Кочи в отчаянии рухнул на стул, обхватив голову руками. Как жить дальше он не знал. Несколько часов бездумно кружил по городу, ноги сами принесли на Сретенку. Третий дом слева, необъятная коммуналка. Комната с эркером, оранжевый абажур и старинное пианино. Эта комната стала для него домом, в ней он сочинил первую мелодию, в переулках Сретенки прошла его юность. До войны здесь жили два старика Гольденблюм, отдавшие Кочи всю свою любовь. Последнее письмо от Фиры Кочи получил незадолго до ранения. Она писала, что зимой Марк Соломонович подхватил воспаление легких, слёг и больше не поднялся. От соседей Кочи узнал, что Фиру похоронили через месяц. Сердечный приступ. Накануне она куда-то уходила, потом долго плакала. А пудель? Выл всю ночь, никому не давался, пришлось выгнать на улицу.

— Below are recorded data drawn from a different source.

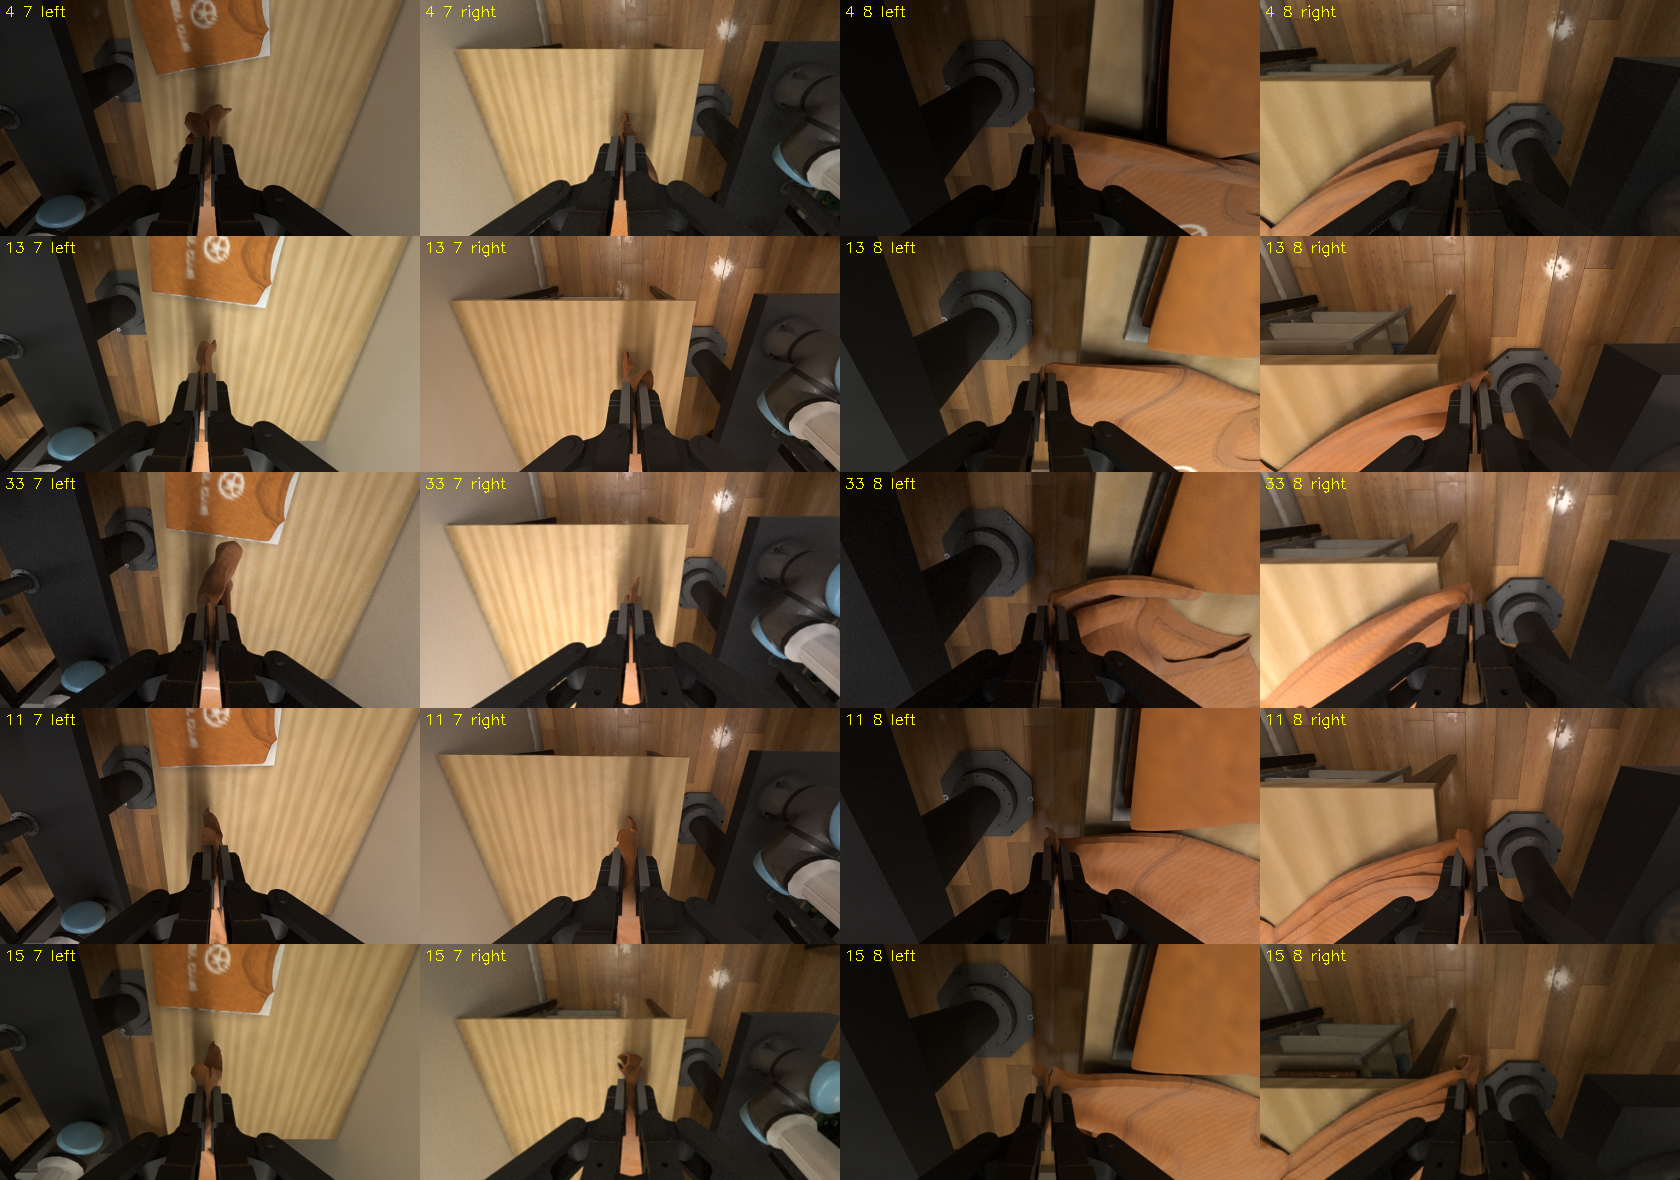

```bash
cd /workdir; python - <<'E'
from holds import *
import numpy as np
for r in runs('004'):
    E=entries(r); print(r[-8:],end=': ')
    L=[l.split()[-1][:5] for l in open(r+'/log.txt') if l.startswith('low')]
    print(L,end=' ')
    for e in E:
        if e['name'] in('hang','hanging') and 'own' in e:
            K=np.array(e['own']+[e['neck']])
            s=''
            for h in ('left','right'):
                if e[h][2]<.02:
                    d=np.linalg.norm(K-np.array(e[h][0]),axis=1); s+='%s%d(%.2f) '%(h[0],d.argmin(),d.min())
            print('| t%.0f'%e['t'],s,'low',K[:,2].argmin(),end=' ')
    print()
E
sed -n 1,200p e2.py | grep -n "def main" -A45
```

Комната стояла непривычно пустая. Пыльное московское лето билось в окно, болталась, оборванная от карниза занавеска. Целыми днями Кочи валялся на кровати, уставившись на истертый ковер с клоками белой собачьей шерсти. Укутанное чехлом, пианино тоскливо томилось в углу. В один из дней Кочи поднялся, сдернул полог с инструмента и ударил по клавишам. Комнату затопили горькие пассажи «Черной мессы» Скрябина. Интервал минорной девятки отражал черноту настроения, вопящая бурность сонаты подчеркивала чувство надвигающейся гибели. Сердце сжималось, дышать стало трудно. Кочи рванул на себя оконную раму, больно зацепился локтем за никелированный шар на спинке кровати и рухнул на панцирную сетку, виновато скрипнувшую в ответ. Тут же вскочил и заметался по комнате. Бросил взгляд в зеркало. Сколько пыли. Пальцем нарисовал вопросительный знак – как жить дальше? Стер ладонью вопрос. Из открывшейся полоски на него посмотрели глаза. Дернулся – не узнал. Глаза ввалились, в них отражалась пустота. Пыль и пустота. Кочи схватил ветошь и кинулся судорожно натирать полировку секретера, перекладывая с места на место папки с тесёмками, хранившие старые письма, ноты, газетные вырезки. Из одной выскользнул белый листок, на нём четким разборчивым почерком Фиры было написано: «Бедный мой мальчик! Сбежала твоя шикса, чтоб ей пусто было! Мой старый шлемазл, оказался не таким уж дураком. Но, ничего, пока глаза открыты, надо надеяться. Возвращайся в Чарджоу, женись на хорошей туркменочке, пиши музыку. С комнатой делай, что хочешь, а пианино продавать не смей! Очень хотели тебя дождаться, прости, что не смогли. Вспоминай нас иногда. Да благословит тебя господь».